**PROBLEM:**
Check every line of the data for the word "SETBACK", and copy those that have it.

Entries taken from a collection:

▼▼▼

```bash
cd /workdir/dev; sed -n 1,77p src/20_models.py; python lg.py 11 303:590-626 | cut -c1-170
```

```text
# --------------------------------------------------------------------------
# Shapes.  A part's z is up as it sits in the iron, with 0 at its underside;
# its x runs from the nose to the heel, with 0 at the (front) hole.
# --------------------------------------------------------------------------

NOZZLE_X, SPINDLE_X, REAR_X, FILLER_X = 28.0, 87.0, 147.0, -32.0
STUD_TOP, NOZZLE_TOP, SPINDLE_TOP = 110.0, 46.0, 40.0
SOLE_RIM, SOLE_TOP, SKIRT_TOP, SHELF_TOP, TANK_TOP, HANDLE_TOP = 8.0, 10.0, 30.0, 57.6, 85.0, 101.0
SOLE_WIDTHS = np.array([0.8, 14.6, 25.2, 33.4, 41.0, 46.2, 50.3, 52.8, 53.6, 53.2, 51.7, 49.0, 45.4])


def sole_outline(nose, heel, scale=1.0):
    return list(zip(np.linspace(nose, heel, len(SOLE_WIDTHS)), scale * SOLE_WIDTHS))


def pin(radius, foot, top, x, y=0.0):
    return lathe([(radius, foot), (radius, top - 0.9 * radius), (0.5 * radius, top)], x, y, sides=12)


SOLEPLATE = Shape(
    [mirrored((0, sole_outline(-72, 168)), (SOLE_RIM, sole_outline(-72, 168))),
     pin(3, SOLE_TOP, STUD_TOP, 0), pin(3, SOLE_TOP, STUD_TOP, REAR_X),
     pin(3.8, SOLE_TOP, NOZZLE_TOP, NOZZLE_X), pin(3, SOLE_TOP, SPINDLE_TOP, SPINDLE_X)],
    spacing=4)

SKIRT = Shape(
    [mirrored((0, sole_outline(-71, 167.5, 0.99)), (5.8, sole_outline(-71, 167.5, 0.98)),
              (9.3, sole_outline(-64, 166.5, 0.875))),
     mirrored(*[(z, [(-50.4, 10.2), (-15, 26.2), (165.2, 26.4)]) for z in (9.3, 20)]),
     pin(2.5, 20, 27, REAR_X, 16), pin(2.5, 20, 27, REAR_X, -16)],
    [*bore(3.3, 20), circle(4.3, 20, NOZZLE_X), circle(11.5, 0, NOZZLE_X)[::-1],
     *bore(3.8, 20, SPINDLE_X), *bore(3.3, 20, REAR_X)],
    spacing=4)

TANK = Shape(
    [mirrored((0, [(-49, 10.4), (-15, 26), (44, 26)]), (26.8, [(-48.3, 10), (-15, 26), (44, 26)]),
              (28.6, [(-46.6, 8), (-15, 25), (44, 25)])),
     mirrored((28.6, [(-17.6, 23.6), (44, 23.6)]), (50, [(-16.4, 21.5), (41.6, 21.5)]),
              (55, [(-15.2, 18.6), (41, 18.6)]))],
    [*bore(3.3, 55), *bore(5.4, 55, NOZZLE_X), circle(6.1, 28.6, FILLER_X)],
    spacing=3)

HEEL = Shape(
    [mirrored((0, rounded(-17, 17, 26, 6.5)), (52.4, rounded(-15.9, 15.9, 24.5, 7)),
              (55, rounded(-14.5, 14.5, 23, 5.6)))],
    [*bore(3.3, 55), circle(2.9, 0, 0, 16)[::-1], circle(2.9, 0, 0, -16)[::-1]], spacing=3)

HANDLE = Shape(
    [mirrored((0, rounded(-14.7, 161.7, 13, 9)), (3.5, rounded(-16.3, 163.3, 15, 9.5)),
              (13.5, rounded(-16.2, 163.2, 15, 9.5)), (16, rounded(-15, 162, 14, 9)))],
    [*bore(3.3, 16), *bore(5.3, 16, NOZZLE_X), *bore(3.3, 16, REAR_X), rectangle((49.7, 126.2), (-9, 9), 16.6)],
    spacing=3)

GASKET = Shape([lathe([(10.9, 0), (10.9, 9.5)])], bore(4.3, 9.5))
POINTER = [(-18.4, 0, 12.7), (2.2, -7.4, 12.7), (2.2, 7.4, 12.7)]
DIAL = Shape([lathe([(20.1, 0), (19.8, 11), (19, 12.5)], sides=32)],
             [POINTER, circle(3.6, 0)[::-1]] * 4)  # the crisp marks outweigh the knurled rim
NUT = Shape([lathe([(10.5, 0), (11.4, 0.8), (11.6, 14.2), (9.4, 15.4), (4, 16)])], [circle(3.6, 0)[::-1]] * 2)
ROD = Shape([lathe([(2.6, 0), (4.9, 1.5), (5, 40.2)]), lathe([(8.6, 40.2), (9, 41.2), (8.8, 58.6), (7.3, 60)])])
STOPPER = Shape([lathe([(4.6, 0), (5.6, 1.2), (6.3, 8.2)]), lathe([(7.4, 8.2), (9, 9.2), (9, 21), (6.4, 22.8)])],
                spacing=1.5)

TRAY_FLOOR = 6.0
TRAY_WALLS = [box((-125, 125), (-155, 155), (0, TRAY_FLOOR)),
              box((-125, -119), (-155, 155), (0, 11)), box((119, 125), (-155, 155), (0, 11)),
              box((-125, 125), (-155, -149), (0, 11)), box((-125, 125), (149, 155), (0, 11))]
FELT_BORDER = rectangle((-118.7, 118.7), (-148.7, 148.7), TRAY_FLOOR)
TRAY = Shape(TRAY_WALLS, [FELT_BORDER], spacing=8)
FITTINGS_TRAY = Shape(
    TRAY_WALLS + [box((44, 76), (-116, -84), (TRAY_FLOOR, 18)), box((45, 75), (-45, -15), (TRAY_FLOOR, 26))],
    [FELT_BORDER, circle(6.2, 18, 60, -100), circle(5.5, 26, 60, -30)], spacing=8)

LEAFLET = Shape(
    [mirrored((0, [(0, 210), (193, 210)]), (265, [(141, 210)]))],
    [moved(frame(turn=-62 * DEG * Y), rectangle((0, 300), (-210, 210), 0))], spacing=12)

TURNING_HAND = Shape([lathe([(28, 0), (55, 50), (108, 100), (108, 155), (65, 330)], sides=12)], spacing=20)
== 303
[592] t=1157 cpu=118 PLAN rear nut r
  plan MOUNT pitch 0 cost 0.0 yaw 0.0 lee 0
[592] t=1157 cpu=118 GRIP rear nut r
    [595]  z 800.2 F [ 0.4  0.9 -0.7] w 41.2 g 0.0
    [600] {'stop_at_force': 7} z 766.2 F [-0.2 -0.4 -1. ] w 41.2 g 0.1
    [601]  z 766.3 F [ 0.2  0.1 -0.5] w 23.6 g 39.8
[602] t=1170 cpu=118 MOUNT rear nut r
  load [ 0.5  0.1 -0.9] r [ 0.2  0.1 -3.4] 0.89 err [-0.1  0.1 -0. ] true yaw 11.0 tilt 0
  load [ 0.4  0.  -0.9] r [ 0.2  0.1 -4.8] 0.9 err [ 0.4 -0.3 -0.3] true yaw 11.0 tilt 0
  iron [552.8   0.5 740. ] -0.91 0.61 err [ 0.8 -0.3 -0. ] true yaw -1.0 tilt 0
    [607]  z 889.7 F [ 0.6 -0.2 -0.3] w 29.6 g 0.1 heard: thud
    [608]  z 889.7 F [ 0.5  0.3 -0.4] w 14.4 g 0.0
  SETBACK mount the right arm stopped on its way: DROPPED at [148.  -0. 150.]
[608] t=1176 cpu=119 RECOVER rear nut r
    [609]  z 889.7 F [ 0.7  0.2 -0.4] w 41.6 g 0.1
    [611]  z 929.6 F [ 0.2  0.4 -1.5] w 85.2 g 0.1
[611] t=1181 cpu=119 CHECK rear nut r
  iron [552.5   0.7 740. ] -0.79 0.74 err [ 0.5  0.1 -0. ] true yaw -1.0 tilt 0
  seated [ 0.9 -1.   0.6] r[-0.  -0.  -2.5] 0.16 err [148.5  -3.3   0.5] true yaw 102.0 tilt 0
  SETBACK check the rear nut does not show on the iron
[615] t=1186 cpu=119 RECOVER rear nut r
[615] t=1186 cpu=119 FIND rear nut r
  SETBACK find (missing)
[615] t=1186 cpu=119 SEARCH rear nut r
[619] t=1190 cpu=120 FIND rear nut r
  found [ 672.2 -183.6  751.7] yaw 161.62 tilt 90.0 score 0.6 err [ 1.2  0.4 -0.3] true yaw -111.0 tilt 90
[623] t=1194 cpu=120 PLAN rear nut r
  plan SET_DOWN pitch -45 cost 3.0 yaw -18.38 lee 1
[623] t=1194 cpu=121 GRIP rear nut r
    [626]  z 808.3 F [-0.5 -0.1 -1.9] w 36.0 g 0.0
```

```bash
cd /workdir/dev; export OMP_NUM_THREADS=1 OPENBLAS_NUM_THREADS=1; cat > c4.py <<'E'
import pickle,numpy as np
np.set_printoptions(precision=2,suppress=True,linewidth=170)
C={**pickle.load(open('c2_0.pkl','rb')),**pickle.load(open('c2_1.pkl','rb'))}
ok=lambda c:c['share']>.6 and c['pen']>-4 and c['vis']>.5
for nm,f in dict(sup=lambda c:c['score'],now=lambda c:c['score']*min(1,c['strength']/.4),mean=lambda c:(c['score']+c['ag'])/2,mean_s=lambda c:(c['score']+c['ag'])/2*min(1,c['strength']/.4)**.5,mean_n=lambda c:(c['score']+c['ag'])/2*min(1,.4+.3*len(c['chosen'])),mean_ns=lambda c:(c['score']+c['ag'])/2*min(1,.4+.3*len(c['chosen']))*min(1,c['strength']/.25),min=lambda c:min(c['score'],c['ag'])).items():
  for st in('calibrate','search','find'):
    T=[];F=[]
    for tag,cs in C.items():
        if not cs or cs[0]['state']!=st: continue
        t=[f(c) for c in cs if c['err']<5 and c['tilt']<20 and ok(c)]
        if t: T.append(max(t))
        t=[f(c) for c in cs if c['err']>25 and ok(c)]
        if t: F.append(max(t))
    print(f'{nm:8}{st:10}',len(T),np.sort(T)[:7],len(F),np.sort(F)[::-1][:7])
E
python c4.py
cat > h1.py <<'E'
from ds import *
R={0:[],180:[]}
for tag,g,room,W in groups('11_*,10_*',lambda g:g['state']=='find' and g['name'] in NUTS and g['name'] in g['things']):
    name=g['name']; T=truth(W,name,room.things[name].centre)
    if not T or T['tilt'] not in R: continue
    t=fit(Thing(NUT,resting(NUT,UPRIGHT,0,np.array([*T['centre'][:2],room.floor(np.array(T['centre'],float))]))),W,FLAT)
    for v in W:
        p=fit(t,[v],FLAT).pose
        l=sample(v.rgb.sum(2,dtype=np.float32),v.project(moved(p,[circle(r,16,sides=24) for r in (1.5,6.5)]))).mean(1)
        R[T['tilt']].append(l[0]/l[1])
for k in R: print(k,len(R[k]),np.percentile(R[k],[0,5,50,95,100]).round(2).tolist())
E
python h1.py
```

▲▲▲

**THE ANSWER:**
  SETBACK mount the right arm stopped on its way: DROPPED at [148.  -0. 150.]
  SETBACK check the rear nut does not show on the iron
  SETBACK find (missing)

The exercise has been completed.